Более всего меня взволновали два слова Сахновского о Мейерхольде (публикация Владислава Иванова “В.Г.Сахновский в Художественном театре (1926–1945)). Я уже их цитировал: “лирик, даже элегик”. Самые знаменитые исследователи Мейерхольда – Борис Алперс, Константин Рудницкий, Татьяна Бачелис – в своих классических книгах избегали подобных характеристик, используя главным образом стилевые категории: символизм, мирискусничество, конструктивизм, или же определяя творческий метод: социальная маска. Но, конечно, утонченный элегик, хотя и выдававший себя – особенно на словах, предназначенных для цензуры – за безжалостного грубоватого сатирика. И “Ревизор”, и “Горе уму”, и “Пиковая дама” – все это сценически декоративные элегии, элегические видения, навеянные красотой ушедшей России, ушедшей Москвы, ушедшего Петербурга. В послереволюционном конструктивисте никуда не исчез предреволюционный мирискусник.

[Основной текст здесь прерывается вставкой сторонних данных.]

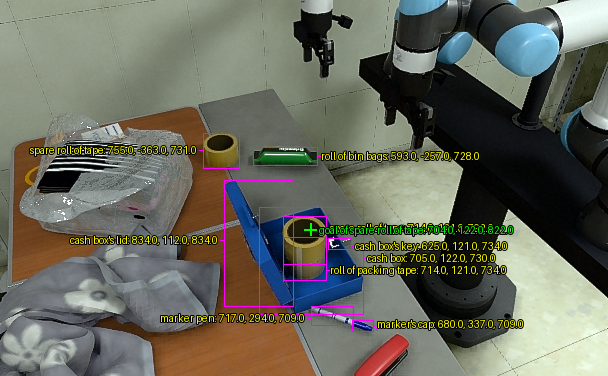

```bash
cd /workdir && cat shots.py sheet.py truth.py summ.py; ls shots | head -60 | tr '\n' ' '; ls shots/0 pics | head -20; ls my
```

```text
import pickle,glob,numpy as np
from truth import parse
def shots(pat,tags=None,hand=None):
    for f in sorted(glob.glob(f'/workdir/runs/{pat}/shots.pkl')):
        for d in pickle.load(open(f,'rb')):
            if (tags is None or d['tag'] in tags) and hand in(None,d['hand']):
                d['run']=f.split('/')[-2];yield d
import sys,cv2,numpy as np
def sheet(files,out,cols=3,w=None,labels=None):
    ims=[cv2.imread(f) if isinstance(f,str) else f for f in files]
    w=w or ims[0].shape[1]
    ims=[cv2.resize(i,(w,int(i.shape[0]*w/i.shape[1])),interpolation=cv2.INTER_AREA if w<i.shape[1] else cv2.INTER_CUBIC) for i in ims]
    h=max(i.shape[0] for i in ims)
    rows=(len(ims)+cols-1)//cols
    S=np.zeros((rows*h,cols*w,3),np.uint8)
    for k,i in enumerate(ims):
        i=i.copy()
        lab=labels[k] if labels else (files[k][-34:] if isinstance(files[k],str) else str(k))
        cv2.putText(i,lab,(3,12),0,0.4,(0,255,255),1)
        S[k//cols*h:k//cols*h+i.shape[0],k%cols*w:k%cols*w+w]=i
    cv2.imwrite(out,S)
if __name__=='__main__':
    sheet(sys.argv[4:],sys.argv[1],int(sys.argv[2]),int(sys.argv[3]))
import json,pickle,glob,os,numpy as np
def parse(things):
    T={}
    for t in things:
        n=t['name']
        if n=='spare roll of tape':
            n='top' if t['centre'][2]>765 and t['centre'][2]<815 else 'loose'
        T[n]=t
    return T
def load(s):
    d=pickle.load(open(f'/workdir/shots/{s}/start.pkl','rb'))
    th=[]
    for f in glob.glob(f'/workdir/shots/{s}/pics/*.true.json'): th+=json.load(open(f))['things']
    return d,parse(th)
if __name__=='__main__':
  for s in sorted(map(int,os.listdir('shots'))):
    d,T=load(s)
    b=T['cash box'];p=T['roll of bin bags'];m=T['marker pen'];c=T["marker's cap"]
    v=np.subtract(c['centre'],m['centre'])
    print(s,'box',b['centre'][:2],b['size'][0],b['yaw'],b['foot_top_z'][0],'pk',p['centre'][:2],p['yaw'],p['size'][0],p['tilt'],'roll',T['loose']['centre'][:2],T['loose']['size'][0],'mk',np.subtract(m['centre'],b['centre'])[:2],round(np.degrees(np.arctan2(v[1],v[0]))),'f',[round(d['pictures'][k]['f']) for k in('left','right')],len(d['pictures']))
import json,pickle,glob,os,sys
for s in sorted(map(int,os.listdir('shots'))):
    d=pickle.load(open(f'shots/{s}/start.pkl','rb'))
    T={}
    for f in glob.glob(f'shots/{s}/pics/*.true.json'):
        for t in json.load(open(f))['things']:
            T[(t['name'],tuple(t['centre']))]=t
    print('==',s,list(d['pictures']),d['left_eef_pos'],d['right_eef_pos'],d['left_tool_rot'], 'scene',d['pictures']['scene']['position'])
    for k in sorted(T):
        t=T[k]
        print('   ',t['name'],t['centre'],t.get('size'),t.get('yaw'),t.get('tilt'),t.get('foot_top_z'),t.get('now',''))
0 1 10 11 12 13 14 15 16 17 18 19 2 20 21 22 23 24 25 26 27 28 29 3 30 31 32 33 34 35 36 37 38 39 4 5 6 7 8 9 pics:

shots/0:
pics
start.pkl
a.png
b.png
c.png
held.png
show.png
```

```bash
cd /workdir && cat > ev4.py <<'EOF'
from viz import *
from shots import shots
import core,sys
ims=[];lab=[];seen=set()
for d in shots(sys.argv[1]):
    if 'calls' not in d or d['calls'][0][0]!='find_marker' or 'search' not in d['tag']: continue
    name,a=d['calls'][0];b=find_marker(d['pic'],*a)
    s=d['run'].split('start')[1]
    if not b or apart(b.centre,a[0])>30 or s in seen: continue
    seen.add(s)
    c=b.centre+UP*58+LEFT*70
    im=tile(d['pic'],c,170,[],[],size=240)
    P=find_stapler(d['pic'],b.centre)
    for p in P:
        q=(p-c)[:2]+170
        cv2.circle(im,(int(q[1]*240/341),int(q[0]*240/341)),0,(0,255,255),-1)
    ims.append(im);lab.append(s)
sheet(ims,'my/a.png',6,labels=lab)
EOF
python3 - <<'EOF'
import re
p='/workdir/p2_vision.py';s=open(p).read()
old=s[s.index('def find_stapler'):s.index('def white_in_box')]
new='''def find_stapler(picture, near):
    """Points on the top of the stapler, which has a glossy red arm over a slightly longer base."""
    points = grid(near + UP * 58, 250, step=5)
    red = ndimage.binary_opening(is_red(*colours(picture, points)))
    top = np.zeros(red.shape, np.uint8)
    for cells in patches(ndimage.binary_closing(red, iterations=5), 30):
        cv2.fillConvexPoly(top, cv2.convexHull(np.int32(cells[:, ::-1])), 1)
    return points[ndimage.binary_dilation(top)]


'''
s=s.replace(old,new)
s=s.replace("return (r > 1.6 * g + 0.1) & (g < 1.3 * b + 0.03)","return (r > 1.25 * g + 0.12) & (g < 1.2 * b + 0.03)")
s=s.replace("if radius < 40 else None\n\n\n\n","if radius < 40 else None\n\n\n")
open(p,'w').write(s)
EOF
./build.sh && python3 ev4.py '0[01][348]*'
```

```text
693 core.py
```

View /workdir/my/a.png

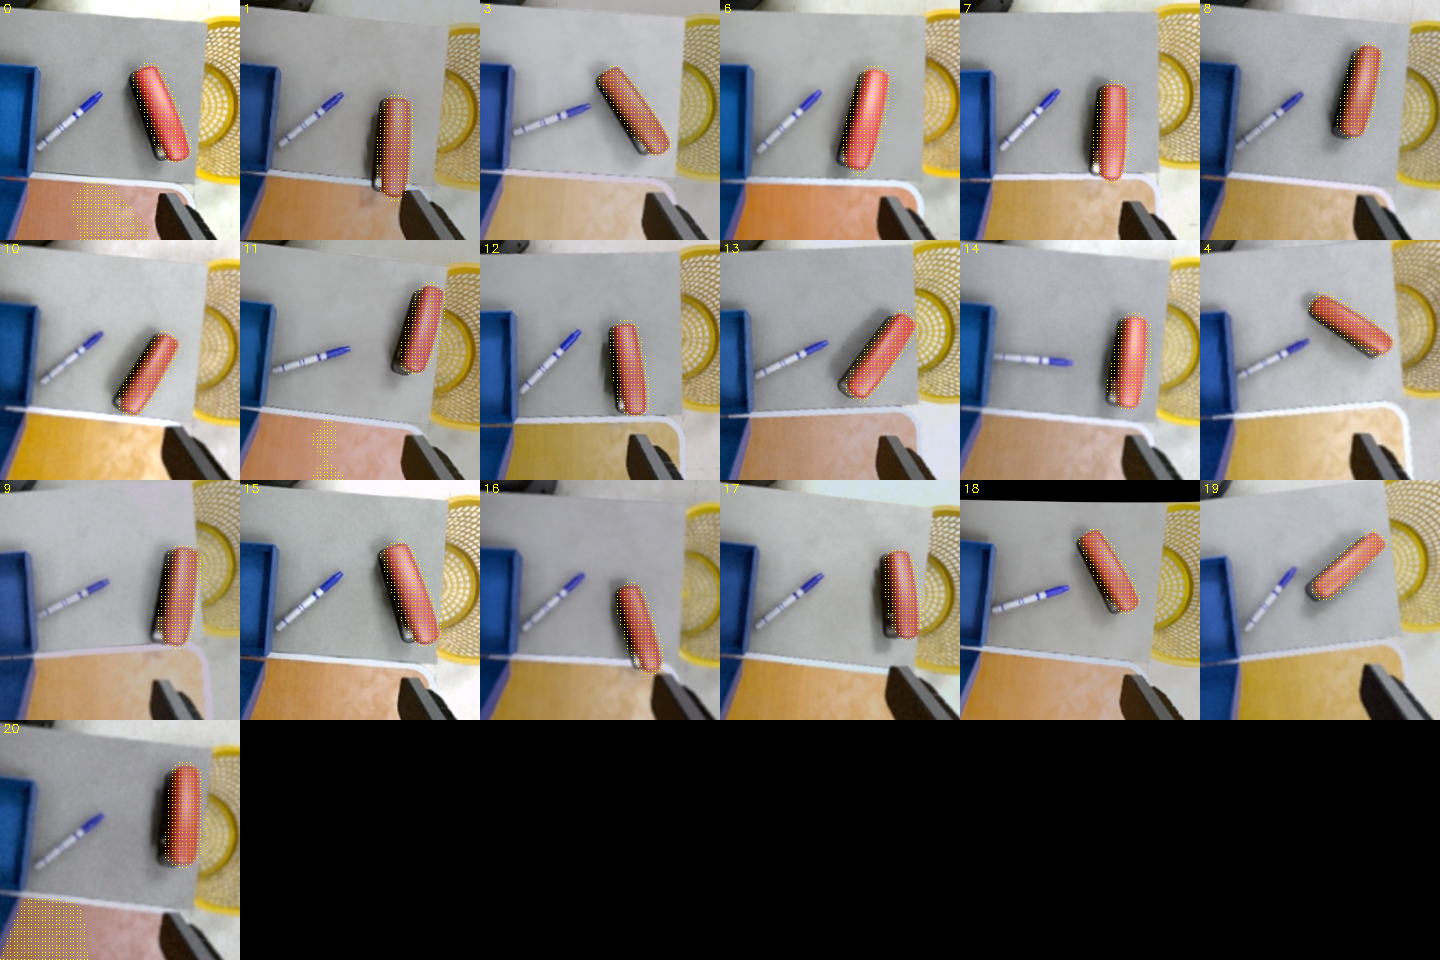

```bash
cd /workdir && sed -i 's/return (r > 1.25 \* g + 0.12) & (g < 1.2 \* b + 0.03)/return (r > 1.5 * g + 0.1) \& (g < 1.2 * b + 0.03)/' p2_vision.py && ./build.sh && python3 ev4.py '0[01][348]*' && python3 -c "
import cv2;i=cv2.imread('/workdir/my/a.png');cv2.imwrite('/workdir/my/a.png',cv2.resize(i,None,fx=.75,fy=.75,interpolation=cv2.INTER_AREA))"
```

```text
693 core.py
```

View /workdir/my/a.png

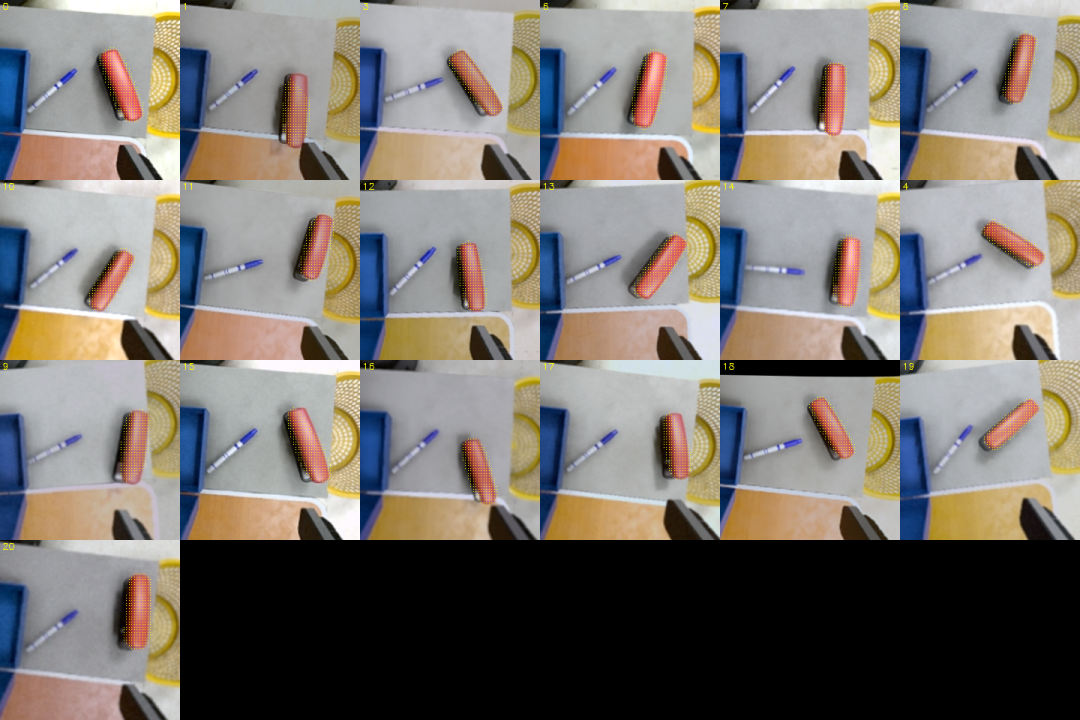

И, конечно, лирик – в первых своих ролях: Треплев, Тузенбах, Пьеро, и в позд-них своих режиссерских работах: “Дама с камелиями”, та же “Пиковая дама”. Но это лирика особого рода, и лирик не очень-то похожий на театральных, особенно оперных, лириков. Поэтому он с такой брезгливой ненавистью относился к Николаю Печковскому, главному лирическому тенору 30-х годов, легендарному рыдающему Герману в “Пиковой даме”. Даже, шутя, грозился избить – при случайной встрече в темном переулке. Зато был похож на Маяковского, написавшего – как бы за них обоих – известные слова: “Нами / лирика / в штыки / неоднократно атакована, / ищем речи / точной / и нагой. / Но поэзия – / пресволочнейшая штуковина: / существует / – и ни в зуб ногой”. А ведь Мейерхольд сам плакал в Тузенбахе, чем раздражал Станиславского.
С бароном, как и он, немцем, Мейерхольд был мистически связан – до последнего дня своей свободной жизни. Я уже дважды рассказывал об этом в своих книгах. Расскажу в третий раз. Вот последняя реплика Тузенбаха: “Я не пил сегодня кофе. Скажешь, чтобы мне сварили…” А вот последние слова Мейер-хольда, произнесенные утром в ленинградской квартире, когда за ним пришли (по рассказу Татьяны Есениной, падчерицы мастера): “Тетка сказала, что Всеволод Эмильевич был спокоен, задумчив, он попросил ее сварить ему кофе, а больше ни слова не сказал”.